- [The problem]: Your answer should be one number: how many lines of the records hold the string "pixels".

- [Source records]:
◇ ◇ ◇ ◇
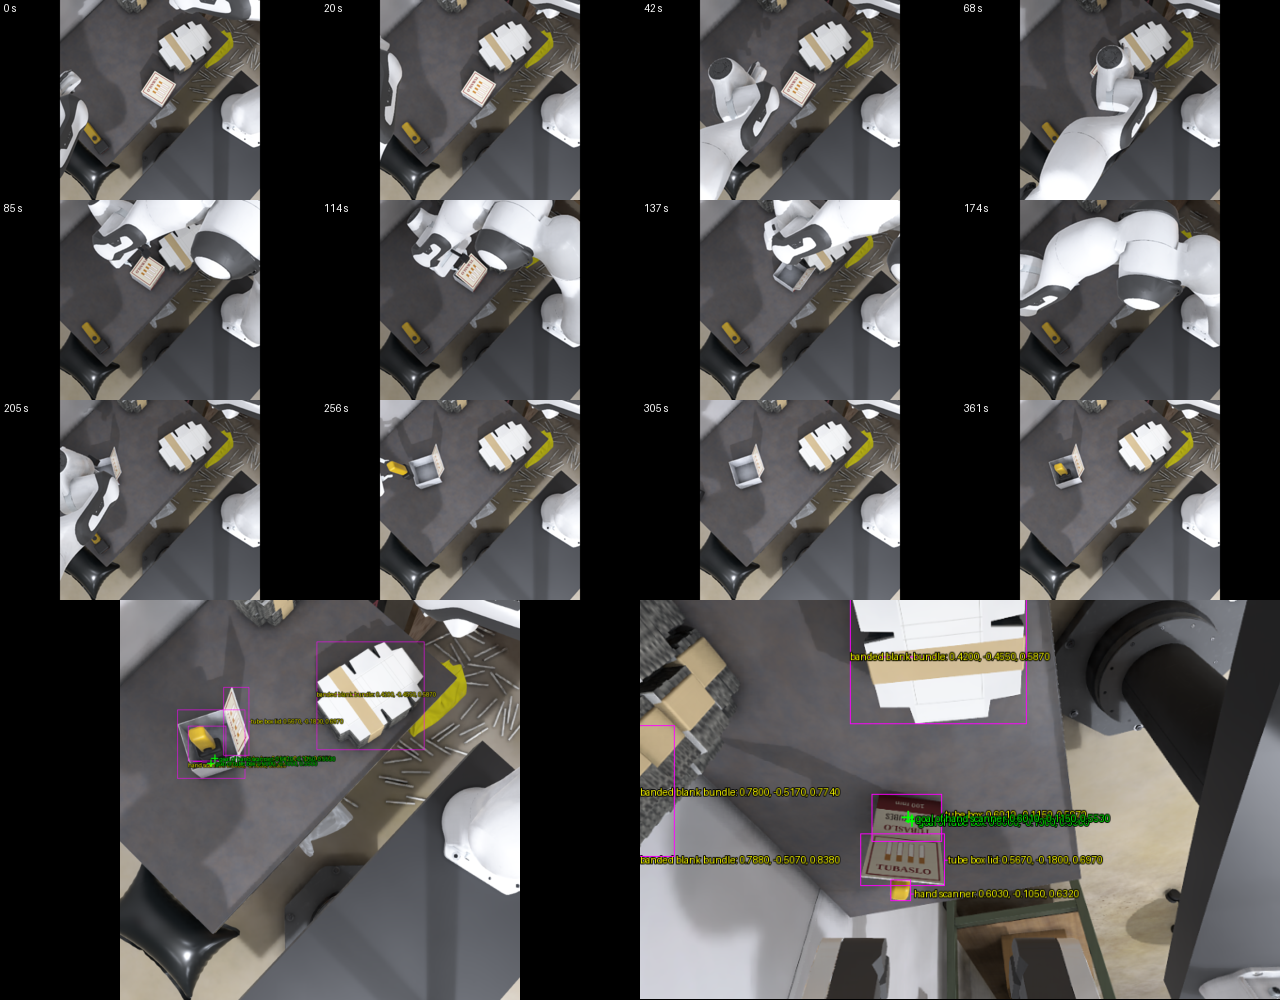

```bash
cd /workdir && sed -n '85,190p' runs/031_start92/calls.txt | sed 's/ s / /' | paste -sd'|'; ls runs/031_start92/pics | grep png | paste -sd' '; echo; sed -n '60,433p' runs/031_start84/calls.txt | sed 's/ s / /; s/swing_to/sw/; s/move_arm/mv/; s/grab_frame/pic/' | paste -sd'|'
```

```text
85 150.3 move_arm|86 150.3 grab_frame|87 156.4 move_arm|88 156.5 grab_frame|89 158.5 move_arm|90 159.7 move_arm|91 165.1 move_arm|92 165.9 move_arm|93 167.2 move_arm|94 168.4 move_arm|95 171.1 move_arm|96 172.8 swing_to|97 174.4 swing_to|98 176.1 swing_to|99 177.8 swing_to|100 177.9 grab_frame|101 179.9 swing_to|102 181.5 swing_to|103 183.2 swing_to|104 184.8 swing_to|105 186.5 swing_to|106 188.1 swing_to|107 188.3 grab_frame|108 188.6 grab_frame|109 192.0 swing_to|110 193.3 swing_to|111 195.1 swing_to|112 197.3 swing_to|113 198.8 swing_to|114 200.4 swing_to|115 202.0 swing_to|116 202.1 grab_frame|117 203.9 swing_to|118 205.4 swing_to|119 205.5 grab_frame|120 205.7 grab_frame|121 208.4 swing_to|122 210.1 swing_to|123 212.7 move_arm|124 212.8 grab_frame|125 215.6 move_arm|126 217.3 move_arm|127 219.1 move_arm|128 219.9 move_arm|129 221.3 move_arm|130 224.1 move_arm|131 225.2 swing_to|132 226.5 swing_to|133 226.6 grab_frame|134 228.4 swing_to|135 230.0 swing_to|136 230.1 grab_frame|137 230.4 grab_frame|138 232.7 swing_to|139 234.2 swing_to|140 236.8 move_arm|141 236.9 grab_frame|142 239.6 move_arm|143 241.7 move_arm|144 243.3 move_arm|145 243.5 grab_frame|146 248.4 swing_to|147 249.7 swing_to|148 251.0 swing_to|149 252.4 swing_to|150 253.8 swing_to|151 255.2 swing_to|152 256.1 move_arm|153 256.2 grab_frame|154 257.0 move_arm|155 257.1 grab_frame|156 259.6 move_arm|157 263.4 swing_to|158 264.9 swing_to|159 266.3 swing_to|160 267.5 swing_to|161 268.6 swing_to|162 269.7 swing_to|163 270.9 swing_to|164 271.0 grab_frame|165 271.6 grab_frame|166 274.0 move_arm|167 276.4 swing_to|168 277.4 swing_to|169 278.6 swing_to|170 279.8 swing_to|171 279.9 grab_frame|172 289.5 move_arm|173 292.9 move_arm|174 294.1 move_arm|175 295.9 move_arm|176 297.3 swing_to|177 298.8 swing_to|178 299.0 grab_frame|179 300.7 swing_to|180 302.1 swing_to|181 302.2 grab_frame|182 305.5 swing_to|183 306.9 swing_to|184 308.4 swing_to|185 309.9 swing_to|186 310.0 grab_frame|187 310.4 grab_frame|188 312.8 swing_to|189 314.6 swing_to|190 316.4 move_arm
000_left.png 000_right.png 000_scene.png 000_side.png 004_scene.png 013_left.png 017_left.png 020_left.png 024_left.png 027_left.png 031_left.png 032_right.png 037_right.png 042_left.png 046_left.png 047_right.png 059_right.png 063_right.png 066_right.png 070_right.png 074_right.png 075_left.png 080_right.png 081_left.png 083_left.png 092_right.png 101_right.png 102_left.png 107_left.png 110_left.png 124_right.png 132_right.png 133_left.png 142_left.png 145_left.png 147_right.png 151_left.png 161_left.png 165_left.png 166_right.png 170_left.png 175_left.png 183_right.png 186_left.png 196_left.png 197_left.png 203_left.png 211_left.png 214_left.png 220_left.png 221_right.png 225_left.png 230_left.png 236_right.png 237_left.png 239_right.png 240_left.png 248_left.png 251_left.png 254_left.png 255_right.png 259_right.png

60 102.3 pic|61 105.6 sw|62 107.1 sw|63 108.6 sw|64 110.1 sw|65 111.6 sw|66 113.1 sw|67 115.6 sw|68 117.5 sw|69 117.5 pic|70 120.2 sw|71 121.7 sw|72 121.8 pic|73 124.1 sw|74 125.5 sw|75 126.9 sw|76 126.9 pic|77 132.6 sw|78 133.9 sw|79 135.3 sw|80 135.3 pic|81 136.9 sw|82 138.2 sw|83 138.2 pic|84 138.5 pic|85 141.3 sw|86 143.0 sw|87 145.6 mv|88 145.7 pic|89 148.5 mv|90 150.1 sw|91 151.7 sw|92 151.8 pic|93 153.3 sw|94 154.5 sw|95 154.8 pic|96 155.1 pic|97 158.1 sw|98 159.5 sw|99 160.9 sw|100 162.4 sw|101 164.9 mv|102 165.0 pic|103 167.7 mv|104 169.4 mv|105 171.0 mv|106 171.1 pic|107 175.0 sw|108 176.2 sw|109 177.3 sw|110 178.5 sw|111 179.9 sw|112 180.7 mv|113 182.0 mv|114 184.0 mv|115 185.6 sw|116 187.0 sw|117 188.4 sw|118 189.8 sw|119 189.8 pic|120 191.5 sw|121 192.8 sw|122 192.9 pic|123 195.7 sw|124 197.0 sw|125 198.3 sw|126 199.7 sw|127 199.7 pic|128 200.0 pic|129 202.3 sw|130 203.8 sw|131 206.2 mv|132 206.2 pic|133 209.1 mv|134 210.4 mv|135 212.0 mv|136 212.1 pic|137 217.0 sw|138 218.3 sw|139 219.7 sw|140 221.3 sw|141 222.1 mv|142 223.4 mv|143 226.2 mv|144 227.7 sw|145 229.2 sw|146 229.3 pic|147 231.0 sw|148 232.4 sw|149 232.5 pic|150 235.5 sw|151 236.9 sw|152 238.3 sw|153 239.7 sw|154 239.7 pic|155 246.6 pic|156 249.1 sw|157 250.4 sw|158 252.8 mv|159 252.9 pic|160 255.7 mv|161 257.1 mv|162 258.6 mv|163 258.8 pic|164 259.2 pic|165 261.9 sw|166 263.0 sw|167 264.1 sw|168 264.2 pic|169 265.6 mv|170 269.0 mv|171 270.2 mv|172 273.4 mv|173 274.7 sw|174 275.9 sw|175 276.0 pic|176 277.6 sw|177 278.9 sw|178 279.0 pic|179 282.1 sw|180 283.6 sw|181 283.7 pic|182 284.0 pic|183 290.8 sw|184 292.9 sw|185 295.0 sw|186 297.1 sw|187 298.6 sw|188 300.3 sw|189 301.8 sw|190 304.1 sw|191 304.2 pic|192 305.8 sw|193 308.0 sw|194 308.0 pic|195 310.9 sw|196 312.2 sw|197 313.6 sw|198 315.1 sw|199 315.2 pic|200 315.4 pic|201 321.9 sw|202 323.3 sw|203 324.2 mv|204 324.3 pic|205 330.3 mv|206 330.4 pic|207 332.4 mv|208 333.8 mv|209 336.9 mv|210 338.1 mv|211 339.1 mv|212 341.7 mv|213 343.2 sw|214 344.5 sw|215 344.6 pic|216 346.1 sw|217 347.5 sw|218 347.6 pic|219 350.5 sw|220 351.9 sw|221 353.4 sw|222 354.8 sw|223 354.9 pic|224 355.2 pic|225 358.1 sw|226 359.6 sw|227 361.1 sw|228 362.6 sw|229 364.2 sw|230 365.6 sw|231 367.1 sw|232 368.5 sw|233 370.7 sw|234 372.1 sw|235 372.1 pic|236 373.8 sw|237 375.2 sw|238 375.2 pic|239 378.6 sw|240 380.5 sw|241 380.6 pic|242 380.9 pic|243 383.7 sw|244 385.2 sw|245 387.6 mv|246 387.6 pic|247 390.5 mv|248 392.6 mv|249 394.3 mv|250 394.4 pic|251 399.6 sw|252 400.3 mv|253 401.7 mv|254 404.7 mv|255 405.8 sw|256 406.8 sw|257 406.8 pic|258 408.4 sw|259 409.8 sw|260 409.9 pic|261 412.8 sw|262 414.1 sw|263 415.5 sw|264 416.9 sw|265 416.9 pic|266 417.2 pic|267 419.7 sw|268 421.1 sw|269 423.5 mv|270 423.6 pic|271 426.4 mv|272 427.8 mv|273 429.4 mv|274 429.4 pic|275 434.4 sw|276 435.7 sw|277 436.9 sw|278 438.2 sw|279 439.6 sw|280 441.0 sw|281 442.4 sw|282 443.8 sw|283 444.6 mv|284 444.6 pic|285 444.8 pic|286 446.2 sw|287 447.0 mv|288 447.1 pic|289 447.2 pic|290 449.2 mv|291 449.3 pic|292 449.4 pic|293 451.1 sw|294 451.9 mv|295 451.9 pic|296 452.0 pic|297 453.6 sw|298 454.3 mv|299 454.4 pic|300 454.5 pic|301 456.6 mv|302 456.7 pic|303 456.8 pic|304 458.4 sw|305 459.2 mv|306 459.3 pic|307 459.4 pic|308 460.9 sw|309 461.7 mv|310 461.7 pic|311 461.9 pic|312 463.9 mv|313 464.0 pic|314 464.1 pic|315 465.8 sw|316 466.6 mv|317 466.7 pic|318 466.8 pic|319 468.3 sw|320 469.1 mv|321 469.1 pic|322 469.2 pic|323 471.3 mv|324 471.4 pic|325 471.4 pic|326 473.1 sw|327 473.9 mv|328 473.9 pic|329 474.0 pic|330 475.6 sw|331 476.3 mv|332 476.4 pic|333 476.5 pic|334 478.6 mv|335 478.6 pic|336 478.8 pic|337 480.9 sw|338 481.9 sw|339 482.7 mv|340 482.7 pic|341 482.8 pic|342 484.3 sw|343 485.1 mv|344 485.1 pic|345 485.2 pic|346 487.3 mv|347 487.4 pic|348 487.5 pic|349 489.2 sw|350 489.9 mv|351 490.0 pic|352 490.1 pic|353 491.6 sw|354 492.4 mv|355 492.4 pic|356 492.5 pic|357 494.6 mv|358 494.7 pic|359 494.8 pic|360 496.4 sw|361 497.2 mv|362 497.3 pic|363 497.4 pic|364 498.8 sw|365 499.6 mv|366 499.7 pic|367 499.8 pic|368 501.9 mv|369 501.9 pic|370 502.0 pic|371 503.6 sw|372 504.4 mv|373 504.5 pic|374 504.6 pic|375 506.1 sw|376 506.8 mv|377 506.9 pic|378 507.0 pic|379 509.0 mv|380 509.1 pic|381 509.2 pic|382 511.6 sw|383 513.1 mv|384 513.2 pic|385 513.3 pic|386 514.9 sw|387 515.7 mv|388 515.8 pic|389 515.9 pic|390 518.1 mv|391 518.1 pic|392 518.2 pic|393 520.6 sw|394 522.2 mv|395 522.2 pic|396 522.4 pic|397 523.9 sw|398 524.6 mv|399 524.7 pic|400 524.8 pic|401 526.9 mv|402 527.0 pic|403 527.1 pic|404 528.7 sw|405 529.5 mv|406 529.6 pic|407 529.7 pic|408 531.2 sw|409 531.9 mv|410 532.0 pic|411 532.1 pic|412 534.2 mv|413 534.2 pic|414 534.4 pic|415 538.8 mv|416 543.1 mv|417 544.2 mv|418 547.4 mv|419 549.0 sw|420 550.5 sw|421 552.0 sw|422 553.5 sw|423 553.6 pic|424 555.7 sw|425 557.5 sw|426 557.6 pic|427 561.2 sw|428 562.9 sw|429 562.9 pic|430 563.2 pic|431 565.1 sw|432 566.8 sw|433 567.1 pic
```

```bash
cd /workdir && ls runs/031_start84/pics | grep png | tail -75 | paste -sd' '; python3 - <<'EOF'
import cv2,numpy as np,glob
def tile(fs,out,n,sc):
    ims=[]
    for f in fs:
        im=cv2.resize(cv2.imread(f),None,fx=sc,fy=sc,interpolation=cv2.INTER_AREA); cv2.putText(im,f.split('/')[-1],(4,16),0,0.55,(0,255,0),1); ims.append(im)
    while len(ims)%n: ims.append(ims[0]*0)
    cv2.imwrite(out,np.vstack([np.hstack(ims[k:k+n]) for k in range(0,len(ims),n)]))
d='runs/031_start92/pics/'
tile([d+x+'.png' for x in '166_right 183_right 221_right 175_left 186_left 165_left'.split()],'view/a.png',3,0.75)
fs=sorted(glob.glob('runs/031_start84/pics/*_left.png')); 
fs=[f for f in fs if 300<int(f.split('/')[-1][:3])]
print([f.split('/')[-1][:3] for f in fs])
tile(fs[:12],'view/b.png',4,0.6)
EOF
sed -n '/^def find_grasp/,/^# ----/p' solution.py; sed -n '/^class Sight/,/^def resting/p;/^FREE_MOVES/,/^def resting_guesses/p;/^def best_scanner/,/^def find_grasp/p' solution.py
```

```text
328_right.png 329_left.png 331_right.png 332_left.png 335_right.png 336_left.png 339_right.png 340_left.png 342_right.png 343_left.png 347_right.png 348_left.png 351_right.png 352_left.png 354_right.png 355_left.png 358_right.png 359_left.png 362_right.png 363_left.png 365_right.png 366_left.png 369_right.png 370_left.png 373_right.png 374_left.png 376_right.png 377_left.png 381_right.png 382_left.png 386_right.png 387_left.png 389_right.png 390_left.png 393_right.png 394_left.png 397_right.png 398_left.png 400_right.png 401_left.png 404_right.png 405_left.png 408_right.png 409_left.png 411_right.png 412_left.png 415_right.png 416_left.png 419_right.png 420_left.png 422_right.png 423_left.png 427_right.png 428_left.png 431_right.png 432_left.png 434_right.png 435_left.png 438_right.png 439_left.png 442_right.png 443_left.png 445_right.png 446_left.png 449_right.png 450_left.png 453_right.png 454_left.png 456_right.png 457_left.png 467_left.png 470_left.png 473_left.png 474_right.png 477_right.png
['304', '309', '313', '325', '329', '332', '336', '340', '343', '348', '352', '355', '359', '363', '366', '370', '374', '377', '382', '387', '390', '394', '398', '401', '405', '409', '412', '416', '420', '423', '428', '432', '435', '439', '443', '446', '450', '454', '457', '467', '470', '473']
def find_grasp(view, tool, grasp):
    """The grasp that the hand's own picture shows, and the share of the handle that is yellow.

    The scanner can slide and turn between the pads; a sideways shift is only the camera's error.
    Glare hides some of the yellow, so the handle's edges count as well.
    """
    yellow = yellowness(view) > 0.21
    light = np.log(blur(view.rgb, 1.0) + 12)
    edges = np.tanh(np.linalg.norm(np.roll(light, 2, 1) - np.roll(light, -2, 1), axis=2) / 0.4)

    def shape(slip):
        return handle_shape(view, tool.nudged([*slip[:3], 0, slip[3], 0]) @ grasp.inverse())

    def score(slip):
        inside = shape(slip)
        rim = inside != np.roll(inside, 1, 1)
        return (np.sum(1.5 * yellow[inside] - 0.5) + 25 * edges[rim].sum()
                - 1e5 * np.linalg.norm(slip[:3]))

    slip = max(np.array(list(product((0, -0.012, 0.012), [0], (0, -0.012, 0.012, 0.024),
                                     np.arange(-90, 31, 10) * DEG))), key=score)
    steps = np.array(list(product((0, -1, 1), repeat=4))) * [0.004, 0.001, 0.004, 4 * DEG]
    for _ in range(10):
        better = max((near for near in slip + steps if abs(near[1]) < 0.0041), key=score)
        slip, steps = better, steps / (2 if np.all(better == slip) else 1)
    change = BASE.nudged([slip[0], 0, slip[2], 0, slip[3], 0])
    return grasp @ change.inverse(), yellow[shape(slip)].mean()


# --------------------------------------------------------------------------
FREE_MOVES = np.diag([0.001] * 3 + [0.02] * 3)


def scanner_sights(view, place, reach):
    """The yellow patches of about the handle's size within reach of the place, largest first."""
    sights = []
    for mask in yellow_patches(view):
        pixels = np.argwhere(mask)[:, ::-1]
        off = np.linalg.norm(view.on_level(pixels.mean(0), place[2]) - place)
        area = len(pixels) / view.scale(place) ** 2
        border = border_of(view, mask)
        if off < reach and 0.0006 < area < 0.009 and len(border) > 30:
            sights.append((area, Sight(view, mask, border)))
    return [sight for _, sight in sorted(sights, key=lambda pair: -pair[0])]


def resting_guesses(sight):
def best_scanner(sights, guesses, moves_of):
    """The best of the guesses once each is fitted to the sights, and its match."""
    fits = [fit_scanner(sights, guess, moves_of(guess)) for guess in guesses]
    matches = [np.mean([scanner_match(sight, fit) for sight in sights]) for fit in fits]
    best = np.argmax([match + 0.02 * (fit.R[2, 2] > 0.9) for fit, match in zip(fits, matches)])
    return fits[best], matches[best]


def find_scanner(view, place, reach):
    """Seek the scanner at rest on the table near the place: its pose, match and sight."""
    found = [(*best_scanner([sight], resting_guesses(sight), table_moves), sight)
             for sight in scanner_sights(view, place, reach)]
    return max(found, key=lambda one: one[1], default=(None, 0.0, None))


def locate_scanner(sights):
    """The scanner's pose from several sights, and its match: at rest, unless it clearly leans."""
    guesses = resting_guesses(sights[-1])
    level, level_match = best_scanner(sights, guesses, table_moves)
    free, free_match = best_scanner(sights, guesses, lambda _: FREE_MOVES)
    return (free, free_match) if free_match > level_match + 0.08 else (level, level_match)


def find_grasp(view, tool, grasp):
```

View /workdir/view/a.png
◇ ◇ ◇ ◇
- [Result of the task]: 3